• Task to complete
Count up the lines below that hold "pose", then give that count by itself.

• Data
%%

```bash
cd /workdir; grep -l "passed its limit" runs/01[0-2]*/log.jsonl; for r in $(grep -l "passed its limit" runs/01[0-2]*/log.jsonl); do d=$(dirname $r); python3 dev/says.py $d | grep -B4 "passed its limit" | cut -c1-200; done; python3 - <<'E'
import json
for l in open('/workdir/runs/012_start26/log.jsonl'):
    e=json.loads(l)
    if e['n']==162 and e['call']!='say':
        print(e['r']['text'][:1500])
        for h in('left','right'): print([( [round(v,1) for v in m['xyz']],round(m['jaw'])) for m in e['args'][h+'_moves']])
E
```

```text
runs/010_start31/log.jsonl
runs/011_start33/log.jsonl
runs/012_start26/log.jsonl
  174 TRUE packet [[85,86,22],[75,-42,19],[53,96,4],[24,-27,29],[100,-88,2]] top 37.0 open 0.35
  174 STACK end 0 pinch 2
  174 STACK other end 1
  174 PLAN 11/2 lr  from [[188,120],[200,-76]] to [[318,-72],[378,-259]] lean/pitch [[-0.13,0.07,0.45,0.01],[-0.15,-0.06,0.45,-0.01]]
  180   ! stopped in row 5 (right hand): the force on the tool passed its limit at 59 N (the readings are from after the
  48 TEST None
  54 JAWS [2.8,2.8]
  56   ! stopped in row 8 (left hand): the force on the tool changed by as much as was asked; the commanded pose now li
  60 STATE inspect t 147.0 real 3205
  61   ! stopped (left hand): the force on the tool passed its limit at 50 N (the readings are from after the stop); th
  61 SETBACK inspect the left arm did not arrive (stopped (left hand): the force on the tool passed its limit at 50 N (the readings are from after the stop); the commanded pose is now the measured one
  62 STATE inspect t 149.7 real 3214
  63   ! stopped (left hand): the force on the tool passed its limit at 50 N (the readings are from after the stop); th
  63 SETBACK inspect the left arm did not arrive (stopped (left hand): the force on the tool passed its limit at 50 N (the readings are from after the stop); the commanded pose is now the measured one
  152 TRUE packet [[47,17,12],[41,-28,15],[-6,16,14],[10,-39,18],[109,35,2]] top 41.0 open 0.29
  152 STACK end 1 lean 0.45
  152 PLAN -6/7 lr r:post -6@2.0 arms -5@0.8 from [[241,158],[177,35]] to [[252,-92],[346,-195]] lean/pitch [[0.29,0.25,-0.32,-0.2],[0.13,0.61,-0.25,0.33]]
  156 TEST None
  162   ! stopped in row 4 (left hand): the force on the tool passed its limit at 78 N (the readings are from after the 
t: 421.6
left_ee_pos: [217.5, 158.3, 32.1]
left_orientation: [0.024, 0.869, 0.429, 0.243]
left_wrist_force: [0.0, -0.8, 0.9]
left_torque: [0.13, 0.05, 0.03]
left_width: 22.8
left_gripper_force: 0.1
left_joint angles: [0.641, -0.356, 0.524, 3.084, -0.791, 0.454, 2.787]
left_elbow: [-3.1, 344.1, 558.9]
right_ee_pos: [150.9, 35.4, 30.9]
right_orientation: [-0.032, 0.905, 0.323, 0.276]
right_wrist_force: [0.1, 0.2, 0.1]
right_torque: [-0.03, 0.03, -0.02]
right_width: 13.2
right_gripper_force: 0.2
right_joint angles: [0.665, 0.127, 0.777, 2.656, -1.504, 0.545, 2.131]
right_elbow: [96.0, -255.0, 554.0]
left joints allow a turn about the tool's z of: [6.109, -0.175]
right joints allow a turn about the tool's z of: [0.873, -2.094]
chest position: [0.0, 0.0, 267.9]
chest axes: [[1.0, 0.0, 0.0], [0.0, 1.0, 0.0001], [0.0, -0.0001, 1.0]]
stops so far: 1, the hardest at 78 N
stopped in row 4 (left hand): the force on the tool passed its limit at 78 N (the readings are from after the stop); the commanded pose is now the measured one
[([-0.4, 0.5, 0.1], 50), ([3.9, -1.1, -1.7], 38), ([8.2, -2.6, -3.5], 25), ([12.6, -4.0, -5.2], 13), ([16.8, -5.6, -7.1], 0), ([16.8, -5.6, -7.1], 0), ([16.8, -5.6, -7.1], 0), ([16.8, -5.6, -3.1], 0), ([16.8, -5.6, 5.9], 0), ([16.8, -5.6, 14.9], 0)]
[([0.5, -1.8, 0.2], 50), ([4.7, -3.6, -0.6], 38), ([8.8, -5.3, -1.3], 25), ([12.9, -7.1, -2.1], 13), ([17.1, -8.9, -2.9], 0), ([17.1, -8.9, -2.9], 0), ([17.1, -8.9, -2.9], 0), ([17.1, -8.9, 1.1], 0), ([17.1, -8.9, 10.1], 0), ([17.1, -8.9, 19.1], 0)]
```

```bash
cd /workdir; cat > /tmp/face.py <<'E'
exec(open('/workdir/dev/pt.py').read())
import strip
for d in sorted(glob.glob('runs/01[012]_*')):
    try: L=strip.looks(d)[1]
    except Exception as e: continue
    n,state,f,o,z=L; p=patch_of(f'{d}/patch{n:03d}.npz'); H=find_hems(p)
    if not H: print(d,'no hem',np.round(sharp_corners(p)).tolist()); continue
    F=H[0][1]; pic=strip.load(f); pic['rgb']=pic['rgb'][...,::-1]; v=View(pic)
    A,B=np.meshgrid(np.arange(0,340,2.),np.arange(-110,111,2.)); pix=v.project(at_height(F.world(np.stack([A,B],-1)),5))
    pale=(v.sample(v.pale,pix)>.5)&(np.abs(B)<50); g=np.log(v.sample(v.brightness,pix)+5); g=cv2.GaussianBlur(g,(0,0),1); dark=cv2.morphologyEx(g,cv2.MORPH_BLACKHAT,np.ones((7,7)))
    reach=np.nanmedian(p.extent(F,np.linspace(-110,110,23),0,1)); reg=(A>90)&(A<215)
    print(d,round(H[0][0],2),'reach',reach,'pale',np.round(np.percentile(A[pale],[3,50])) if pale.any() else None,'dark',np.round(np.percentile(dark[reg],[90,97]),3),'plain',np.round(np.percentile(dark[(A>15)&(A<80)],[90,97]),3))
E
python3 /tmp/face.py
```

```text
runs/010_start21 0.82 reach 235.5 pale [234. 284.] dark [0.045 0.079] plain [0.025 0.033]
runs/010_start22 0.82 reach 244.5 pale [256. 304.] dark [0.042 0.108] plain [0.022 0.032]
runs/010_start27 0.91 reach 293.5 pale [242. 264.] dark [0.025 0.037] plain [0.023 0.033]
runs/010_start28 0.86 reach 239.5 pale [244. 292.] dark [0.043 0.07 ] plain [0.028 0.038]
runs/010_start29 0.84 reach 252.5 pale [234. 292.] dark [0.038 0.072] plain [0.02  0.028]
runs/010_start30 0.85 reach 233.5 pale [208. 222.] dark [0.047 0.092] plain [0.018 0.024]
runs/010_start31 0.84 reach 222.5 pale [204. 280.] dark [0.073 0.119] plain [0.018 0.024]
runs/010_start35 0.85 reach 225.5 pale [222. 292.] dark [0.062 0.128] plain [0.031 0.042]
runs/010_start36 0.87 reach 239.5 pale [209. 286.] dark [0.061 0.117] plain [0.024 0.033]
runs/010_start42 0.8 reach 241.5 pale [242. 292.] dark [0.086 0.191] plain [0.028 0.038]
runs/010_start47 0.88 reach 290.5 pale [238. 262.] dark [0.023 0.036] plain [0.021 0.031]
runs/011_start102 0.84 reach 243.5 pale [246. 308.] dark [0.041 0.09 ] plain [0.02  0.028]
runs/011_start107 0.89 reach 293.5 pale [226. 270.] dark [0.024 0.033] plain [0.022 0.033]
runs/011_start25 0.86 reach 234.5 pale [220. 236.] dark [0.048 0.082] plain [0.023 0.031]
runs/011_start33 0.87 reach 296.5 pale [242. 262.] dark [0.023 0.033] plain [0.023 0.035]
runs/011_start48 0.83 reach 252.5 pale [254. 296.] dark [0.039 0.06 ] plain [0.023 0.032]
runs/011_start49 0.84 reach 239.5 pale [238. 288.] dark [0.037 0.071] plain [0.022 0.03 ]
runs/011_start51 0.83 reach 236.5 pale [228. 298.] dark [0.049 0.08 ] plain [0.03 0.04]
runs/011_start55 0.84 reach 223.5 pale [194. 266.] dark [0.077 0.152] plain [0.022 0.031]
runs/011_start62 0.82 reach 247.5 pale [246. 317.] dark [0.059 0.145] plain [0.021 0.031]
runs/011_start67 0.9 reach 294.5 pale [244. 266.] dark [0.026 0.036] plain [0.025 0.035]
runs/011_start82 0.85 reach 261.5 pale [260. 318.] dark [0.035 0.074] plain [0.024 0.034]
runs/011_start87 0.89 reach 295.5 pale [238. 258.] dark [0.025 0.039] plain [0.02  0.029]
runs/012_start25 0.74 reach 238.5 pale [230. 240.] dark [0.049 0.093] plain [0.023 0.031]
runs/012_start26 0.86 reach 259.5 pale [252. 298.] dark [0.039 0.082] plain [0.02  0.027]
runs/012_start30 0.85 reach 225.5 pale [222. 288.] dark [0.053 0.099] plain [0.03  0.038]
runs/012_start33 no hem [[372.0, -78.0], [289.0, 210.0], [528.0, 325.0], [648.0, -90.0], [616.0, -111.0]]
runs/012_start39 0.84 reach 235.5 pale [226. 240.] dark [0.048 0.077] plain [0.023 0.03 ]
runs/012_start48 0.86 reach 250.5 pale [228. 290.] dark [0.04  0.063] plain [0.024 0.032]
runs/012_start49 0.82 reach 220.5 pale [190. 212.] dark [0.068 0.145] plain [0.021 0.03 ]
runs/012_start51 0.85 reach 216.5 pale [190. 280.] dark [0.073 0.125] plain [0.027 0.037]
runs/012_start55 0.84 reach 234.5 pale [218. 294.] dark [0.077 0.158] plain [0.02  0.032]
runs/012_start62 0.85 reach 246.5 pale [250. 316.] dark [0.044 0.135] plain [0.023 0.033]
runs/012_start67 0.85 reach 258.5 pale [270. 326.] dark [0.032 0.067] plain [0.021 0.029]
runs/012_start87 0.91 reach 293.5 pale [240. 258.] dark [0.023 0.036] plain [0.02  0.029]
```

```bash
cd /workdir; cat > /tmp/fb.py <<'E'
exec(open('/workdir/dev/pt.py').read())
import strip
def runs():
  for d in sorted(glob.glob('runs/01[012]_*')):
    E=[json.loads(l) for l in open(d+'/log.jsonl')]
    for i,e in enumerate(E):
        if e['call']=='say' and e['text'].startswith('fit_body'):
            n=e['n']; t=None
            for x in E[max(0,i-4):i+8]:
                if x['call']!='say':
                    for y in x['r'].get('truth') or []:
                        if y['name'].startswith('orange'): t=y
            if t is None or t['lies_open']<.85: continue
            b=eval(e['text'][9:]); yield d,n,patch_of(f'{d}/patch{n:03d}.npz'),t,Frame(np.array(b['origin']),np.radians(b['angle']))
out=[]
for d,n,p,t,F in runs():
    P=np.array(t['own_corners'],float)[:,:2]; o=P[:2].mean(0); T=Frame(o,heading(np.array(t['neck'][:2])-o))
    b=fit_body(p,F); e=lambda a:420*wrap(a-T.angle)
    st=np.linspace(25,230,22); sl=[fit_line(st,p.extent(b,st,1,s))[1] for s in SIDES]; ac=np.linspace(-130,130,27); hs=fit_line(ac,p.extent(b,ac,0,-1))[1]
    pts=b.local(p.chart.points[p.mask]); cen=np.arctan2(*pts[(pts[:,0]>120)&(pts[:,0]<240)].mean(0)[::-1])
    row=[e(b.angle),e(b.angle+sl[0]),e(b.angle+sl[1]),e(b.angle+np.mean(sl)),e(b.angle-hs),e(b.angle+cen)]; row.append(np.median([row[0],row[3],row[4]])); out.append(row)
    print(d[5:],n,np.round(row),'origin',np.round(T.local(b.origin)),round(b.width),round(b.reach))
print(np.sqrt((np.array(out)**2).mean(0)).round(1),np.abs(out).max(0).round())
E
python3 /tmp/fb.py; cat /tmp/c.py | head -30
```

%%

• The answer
4